House debates

Tuesday, 18 March 2014

Questions without Notice

Mid-Year Economic and Fiscal Outlook

3:00 pm

Photo of Joe HockeyJoe Hockey (North Sydney, Liberal Party, Treasurer) Share this | Hansard source

The forecasts that were presented in MYEFO did not have forecasts presented to us under the alternative scenario presented to Labor. Therefore, you cannot have a number that is the difference, you clown. You cannot work it out, because the numbers that were presented were on the forecasts presented by the Treasury.

I was reading the transcript of the shadow Treasurer in his speech to the Deutsche Bank International Investor Mission, 12 March 2014, when he said:

We believe in returning the budget to surplus over time, and we showed that we have the ability to make the types of decision necessary to bring it about it.

You actually did not bring a surplus about.
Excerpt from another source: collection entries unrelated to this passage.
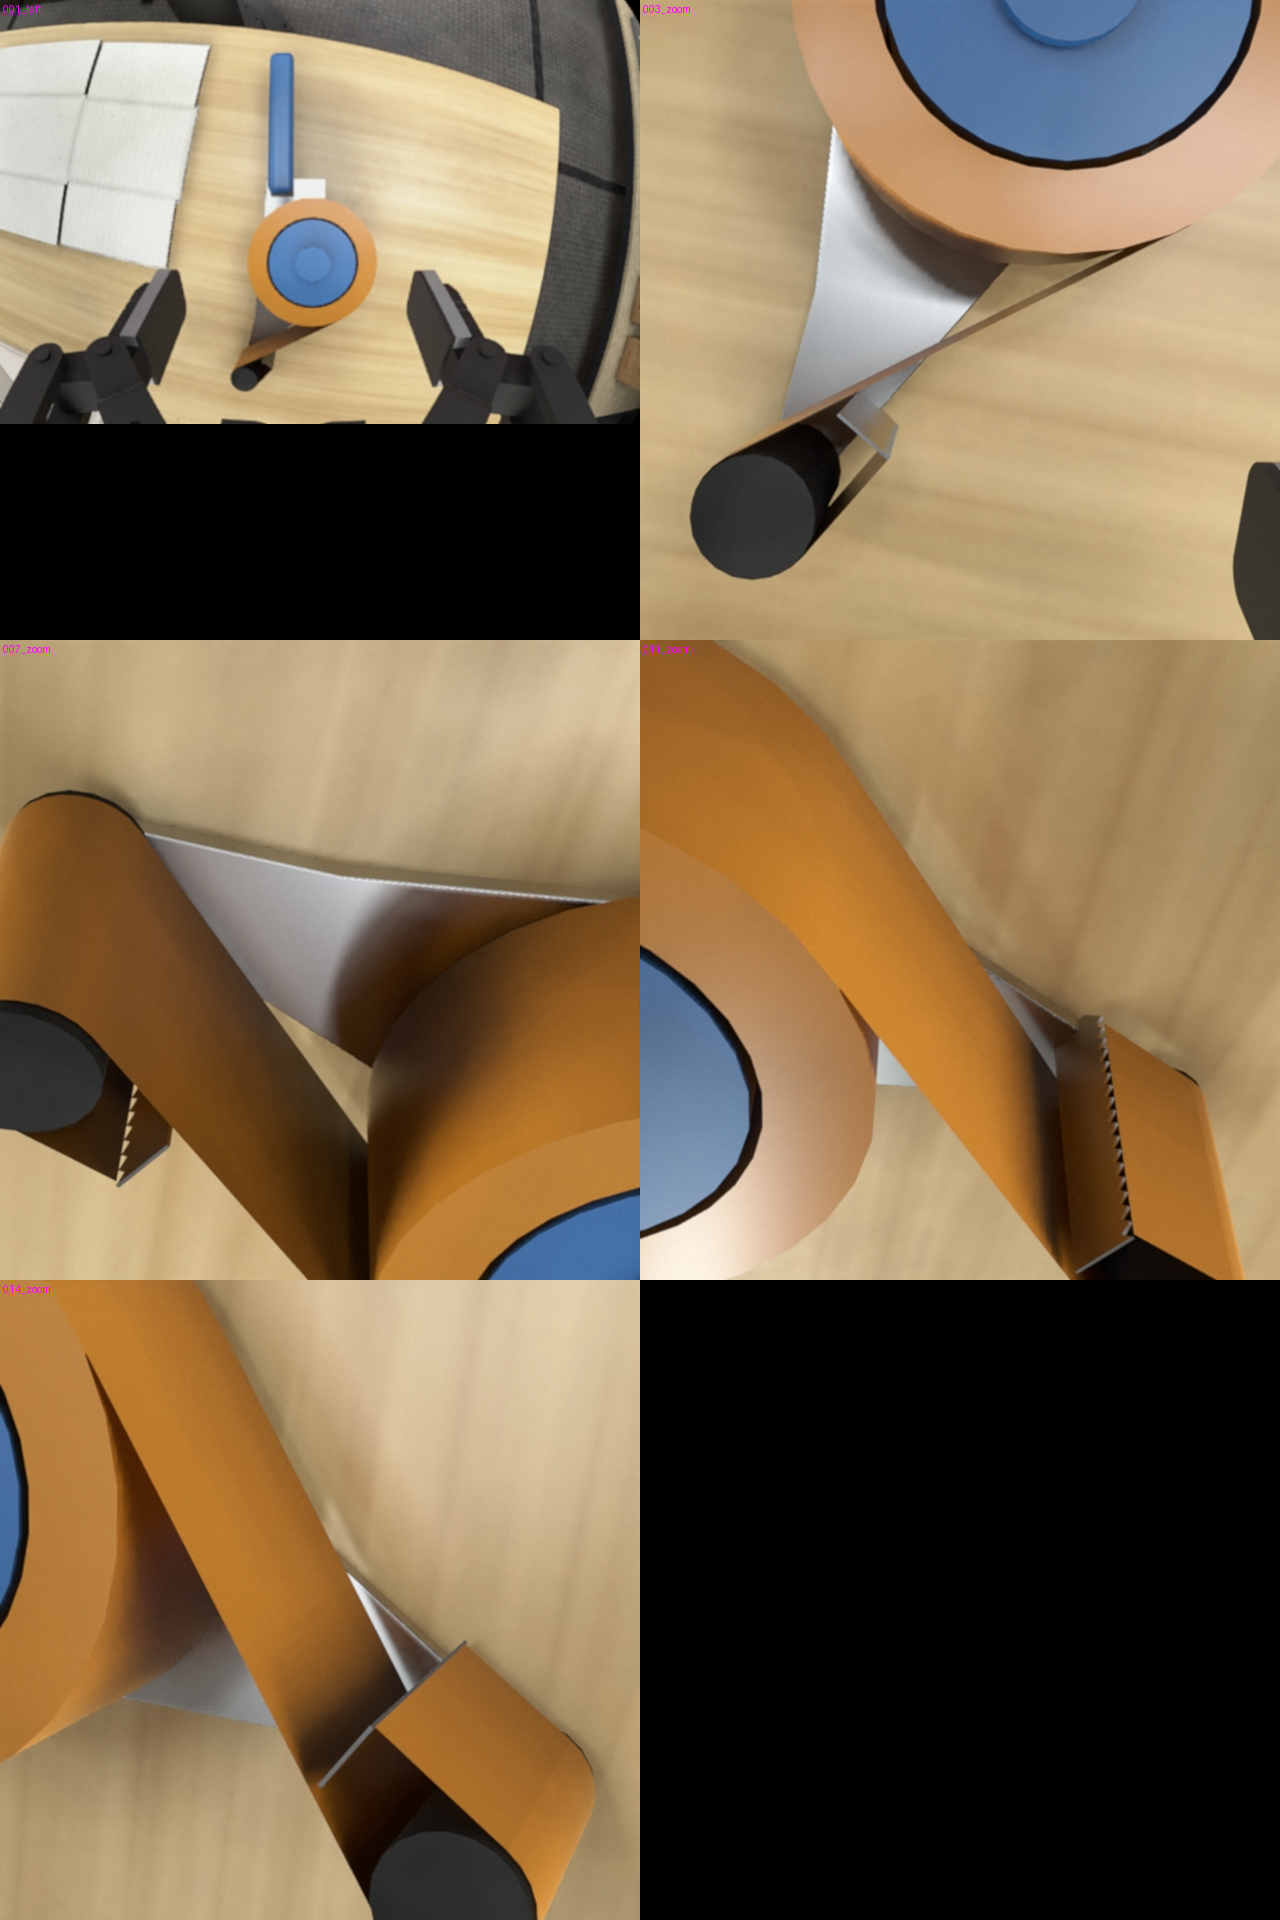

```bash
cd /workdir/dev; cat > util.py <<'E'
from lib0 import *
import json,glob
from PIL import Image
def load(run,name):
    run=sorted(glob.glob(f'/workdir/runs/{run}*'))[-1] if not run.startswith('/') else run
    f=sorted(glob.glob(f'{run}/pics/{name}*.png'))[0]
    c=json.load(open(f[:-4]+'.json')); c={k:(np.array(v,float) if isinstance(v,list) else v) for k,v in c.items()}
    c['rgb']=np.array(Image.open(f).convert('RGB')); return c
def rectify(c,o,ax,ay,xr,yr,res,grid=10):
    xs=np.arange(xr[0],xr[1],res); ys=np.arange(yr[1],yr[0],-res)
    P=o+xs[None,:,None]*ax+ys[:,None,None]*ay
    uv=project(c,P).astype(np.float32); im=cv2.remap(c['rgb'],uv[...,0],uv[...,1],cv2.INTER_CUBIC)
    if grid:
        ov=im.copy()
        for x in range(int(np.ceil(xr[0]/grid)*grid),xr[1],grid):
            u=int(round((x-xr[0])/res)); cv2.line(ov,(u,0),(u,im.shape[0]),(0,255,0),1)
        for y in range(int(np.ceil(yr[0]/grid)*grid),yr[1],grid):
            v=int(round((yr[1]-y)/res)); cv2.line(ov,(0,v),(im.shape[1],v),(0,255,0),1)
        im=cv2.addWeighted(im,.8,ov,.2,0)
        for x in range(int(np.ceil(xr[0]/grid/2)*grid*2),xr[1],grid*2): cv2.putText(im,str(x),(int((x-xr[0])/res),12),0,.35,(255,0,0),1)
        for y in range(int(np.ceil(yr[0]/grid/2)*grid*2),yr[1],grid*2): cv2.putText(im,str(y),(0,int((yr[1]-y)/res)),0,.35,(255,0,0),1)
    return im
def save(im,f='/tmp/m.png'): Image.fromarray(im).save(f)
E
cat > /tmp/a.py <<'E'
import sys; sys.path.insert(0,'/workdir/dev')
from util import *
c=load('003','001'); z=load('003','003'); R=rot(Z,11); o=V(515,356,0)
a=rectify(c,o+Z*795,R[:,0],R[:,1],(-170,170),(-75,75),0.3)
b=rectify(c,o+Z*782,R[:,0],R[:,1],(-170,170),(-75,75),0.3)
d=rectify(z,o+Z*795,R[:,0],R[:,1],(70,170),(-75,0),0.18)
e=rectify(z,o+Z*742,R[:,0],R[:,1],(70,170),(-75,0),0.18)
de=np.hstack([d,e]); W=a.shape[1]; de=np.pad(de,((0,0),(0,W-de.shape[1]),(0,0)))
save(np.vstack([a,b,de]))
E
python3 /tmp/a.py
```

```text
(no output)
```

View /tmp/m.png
But that is contrary to what the then Treasurer, the member for McMahon, said to Fran Kelly when he said that Labor:

… have returned budget to surplus three years ahead of schedule and ahead of any other major advanced economy—

I am getting questions from someone who not only promised a surplus but claimed to have delivered a surplus when, in fact, nothing of the sort ever happened. Why? Because now we know that the Labor Party's true legacy was to leave us with the burden of the fastest growth in spending of the 17 major IMF economies in the world. That is Labor's legacy. They have left us with the third-highest growth in net debt in the world, and on top of that: $123 billion of deficits, $667 billion of debt, rising unemployment, falling terms of trade and below trend growth. Labor should be very proud of that legacy—oh, what a feeling!